The second step is to map out which data and technology is required. Working with a specialist, either external or from the internal IT department, is beneficial at this stage to see where the opportunities lie. In many cases, off-the-shelf solutions are already readily available to help make the difference, so it pays to do the research and gain advice where possible.

 

  1. Firm up the strategy

With the plan mapped out, it’s time to fit the pieces of the puzzle together. Which technology and accompanying software is proving most valuable? It’s vital at this stage to analyse the results the organisation is achieving from deploying the right technology and software. It’s also important to outline any limitations and emphasising the potential risk of failure. This is the business case and the basis for the elevator pitch that will be presented to internal stakeholders.

 

  1. Draw up the roadmap and start benefitting from agility

The fourth and final step is prioritisation. The roadmap will describe step-by-step how to move from the undesired current situation to the desired end goal.
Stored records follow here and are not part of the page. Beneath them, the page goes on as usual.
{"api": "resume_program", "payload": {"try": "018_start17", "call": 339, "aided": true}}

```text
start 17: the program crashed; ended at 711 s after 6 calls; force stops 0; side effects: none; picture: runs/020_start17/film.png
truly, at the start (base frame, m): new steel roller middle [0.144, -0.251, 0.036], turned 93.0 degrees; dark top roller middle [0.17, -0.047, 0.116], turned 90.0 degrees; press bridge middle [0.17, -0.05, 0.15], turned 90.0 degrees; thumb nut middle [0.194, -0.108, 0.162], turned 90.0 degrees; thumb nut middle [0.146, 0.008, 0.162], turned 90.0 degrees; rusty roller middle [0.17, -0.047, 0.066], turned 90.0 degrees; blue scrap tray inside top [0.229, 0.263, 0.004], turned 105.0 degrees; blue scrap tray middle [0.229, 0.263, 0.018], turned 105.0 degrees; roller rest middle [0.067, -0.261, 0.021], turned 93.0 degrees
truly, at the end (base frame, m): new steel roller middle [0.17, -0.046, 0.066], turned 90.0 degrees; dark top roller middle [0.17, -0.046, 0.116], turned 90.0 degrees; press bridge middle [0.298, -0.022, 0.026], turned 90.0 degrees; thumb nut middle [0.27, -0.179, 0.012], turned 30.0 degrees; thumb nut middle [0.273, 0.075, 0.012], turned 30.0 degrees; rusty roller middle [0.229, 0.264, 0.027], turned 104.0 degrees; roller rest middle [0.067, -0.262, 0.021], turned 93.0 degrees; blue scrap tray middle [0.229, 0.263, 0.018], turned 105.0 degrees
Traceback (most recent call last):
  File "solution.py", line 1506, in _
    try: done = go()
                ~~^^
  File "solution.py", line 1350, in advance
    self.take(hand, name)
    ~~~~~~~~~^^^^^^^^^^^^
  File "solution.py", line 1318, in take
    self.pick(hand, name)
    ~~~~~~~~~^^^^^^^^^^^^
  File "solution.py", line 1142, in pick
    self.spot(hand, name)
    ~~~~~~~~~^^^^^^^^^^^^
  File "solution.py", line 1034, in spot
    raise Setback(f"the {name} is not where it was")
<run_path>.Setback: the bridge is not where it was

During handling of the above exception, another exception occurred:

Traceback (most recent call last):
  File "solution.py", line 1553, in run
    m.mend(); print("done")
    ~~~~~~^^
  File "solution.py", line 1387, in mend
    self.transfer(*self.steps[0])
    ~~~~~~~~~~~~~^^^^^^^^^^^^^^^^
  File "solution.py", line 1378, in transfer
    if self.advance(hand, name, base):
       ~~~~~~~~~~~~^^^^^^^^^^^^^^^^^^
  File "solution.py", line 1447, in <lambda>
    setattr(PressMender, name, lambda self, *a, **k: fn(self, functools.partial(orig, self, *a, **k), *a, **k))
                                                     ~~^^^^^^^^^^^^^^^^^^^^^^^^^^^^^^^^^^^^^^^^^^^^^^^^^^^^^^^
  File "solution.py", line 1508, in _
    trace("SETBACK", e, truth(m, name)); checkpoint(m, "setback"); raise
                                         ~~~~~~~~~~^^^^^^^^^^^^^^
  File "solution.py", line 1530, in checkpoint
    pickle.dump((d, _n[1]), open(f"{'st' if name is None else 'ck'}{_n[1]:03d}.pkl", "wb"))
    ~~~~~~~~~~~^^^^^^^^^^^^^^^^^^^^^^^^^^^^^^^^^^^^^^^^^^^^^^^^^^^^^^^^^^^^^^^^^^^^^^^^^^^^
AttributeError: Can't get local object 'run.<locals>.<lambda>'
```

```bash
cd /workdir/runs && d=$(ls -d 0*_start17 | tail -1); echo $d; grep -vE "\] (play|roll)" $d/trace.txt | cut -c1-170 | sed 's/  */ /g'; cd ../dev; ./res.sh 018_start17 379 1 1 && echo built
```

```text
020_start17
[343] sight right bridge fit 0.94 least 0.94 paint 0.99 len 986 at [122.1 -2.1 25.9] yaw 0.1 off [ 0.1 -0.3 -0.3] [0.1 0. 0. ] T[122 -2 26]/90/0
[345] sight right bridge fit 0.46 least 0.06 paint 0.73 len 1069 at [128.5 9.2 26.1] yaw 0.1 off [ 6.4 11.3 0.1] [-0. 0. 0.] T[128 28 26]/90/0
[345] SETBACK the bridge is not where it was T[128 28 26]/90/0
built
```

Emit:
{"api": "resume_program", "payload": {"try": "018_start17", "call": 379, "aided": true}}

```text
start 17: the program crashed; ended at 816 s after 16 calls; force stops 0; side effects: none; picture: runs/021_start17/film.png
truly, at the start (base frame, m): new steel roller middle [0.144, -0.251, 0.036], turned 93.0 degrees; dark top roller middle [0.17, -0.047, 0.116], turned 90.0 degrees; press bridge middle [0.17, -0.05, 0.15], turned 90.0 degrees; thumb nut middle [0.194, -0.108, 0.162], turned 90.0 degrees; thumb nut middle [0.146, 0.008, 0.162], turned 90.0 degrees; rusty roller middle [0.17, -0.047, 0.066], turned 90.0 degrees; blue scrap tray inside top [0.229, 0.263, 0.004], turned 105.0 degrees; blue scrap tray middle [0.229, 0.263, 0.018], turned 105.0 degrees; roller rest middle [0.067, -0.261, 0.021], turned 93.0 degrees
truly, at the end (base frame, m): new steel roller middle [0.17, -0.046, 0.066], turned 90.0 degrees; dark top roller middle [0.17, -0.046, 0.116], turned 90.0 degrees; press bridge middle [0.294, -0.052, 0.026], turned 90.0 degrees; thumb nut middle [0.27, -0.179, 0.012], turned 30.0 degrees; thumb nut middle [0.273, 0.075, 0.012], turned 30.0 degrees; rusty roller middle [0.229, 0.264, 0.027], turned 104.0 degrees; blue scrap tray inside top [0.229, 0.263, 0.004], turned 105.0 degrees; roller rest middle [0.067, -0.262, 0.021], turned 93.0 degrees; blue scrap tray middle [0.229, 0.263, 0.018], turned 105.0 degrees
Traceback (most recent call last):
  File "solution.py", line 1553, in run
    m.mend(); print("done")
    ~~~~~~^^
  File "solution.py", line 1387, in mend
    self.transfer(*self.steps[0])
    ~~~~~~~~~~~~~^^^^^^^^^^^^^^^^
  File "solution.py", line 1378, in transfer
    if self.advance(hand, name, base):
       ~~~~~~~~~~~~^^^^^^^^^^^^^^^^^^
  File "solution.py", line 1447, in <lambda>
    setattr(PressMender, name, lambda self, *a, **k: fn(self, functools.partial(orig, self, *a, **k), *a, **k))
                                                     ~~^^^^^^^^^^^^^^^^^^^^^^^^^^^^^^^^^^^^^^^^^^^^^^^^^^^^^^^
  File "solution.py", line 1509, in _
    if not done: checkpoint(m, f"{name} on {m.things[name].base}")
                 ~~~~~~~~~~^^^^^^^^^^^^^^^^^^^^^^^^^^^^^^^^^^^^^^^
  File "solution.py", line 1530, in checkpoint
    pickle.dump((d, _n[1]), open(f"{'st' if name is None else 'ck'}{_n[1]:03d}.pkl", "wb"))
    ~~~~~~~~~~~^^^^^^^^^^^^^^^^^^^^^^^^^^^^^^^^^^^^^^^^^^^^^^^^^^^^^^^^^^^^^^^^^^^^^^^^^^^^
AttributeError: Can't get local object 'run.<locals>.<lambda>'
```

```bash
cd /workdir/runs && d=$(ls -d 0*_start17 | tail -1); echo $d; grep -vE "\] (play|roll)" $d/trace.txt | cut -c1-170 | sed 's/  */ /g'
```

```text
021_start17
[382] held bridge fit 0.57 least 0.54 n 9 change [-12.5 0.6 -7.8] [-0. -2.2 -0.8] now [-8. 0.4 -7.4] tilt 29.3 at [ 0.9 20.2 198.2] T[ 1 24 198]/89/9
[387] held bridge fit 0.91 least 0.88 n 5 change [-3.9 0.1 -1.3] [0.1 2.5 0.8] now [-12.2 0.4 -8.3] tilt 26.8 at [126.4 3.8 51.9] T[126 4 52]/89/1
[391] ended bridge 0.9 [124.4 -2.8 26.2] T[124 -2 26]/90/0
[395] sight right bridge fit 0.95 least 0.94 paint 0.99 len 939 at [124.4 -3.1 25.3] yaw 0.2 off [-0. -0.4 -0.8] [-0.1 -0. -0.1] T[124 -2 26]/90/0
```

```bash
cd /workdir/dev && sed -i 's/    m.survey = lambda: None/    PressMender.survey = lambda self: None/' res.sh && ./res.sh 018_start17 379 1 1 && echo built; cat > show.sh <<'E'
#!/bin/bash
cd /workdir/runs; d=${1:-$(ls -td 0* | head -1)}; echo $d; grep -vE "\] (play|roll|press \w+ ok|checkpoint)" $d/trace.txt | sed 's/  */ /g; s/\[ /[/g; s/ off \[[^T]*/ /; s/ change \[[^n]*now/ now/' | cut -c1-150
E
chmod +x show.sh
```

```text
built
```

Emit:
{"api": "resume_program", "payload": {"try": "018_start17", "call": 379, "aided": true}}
In the first step, choosing a subproject that is relatively easy to achieve will help gain support from other departments within the business, and provide invaluable experience that can be applied to the more complex components that follow later. This agile approach facilitates a learn-by-doing mindset and allows the following steps to be tackled in a smarter and simpler way.

 

Effective preparation is half the battle

Exploring the potential of automation, mapping the required data and technology, establishing the strategy and laying out the roadmap are the four crucial steps to ensure the foundation for Intelligent Automation. Effective preparation and estimating which technology and accompanying software is needed will help to create a streamlined and error-free order-to-cash process. To ultimately save time and costs, empower finance professionals and maintain customer loyalty, the time for Intelligent Automation is now.